Monday Morning Dispatch - Volume #108

Start your Monday off right:

  1. I don't eat pizza often these days so when I finally succumb to the urge, it better be good pizza. This recipe for Sicilian pizza might be my answer. The work necessary to make it obviously negates any detrimental health consequences. Isn't that the rules?  
  2. The Scottish photographer, Iain Sarjeant, talks about his on going series, Out of Ordinary, where he documents the "landscapes" around us that people take for granted. Its a great reminder to take a moment and study your surrounds for the beauty you may be taking for granted. 
  3. A teacher's dismissive comment led James Tarry to spend 10 years in various jobs before he returned to his first love, art. Tarry's journey continues as he explores different aspect of photography including combining painting with photography with brilliant results.  
  4. “Turn down the volume of your negative inner voice and create a nurturing inner voice to take it’s place. When you make a mistake, forgive yourself, learn from it, and move on instead of obsessing about it. Equally important, don’t allow anyone else to dwell on your mistakes or shortcomings or to expect perfection from you.” ― Beverly Engel
  5. James Barkman quit his job in Pennsylvania, bought an old VW bus, and drove out west to become an adventure photographer. A great video of his story and van.  
  6. Every week I seem to stumble on a great photographer from the past that I unaware of. This week's photographer is Danny Lyon. He spent the 60s and 70s documenting parts of society far from the norm such as the Chicago Outlaws Motorcycle club and a prison in Texas. 
  7. During the month of family events and work parties, here is a list of quick and easy ways to improve your conversational skills.  The other common issue during the holiday season is feeling rushed and overwhelmed.
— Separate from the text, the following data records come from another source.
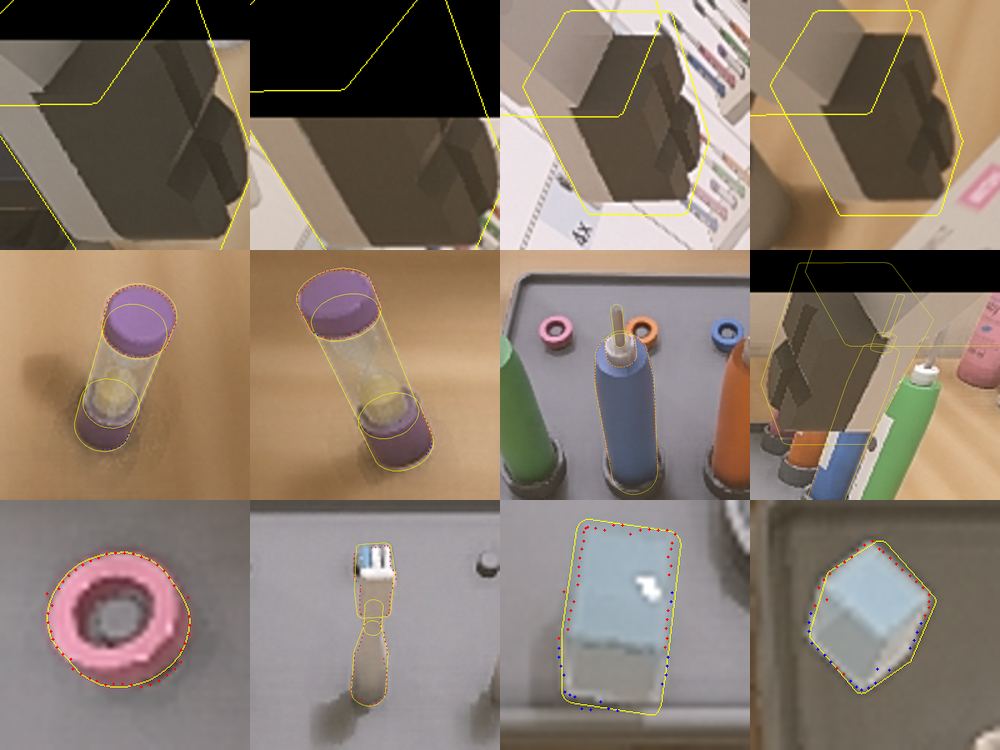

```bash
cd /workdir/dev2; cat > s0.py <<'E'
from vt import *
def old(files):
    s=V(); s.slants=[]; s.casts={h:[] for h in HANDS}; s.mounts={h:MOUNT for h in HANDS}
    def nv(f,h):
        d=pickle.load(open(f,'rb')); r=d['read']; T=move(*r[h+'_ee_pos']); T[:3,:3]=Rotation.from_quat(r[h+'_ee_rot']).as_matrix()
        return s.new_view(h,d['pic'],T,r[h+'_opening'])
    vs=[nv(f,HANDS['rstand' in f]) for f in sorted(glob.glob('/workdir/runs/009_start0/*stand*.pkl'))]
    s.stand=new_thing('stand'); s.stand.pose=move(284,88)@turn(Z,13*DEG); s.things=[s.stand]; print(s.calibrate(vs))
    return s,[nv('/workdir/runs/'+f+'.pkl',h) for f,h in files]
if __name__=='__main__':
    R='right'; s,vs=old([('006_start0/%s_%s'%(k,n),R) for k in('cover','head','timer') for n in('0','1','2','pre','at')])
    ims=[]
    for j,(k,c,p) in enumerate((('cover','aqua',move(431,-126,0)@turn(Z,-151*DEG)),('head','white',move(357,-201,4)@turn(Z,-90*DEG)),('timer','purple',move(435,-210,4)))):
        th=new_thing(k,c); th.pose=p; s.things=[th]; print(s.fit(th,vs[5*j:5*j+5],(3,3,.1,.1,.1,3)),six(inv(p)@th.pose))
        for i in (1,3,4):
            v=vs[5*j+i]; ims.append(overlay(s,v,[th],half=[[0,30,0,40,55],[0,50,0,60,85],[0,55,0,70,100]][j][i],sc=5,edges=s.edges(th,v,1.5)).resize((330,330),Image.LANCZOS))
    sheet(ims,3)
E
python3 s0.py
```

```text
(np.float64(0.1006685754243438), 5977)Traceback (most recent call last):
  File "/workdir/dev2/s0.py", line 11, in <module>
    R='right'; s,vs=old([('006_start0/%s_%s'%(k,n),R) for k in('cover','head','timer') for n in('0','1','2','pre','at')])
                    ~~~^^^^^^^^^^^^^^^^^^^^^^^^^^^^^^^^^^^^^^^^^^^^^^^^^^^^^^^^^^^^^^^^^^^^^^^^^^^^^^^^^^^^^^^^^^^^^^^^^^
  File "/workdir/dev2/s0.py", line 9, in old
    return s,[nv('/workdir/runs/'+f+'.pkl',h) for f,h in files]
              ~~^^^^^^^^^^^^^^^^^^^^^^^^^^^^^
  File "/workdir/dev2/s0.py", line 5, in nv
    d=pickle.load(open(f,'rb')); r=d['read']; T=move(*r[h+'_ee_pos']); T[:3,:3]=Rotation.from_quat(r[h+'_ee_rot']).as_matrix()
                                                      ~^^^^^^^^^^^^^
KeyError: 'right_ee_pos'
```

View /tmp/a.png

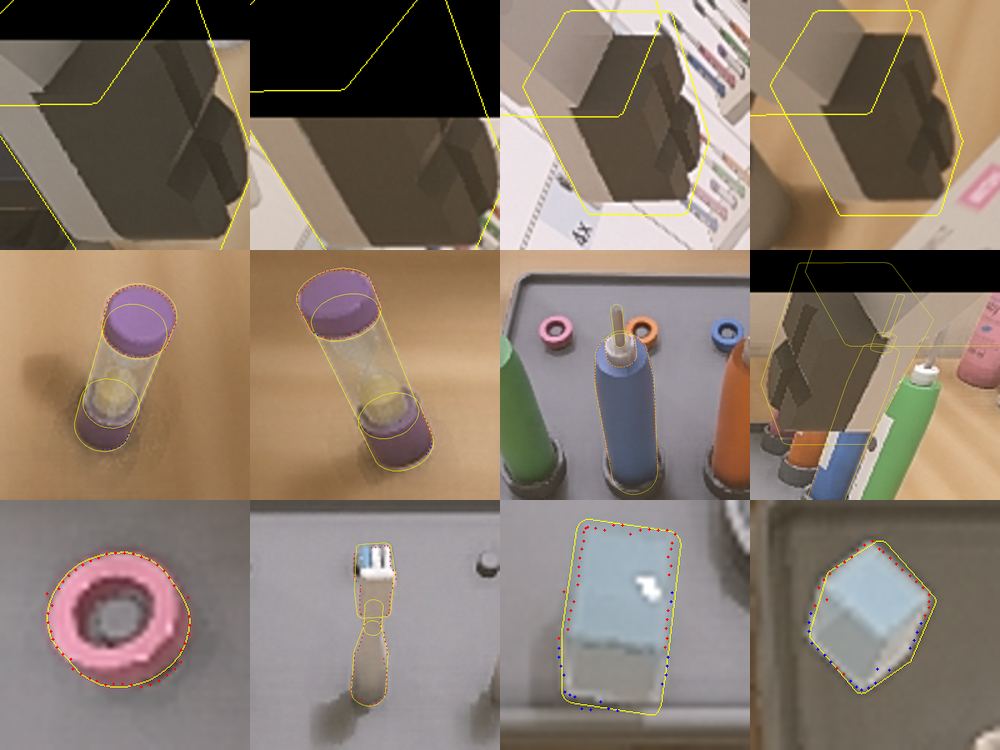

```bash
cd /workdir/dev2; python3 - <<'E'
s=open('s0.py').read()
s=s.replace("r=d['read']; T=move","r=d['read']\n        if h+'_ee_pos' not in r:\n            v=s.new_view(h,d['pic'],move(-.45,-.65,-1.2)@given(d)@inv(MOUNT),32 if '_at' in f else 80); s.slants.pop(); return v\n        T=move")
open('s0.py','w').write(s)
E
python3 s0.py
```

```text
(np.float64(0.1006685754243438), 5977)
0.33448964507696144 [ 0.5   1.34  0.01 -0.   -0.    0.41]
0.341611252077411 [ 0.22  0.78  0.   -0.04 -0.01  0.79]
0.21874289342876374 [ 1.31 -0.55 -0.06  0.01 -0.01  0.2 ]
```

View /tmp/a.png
The key is becoming aware of when those feelings arise and purposefully stopping the mental pattern. It's a practice so it takes time to develop. 
  8. Skills like mental toughness and learning to say no may seem difficult to acquire but the payoff can last a lifetime. As Scott Adams says, "Every skill you acquire doubles your odds of success." The question becomes how do you live your life to constantly adding to your current set of skills and acquiring new ones. 
  9. Nassim Taleb points out that skills of great talkers and great doers are often very different. "The the green lumber fallacy the situation in which one mistakes a source of visible knowledge ....... for another, less visible from the outside, less tractable, less narratable."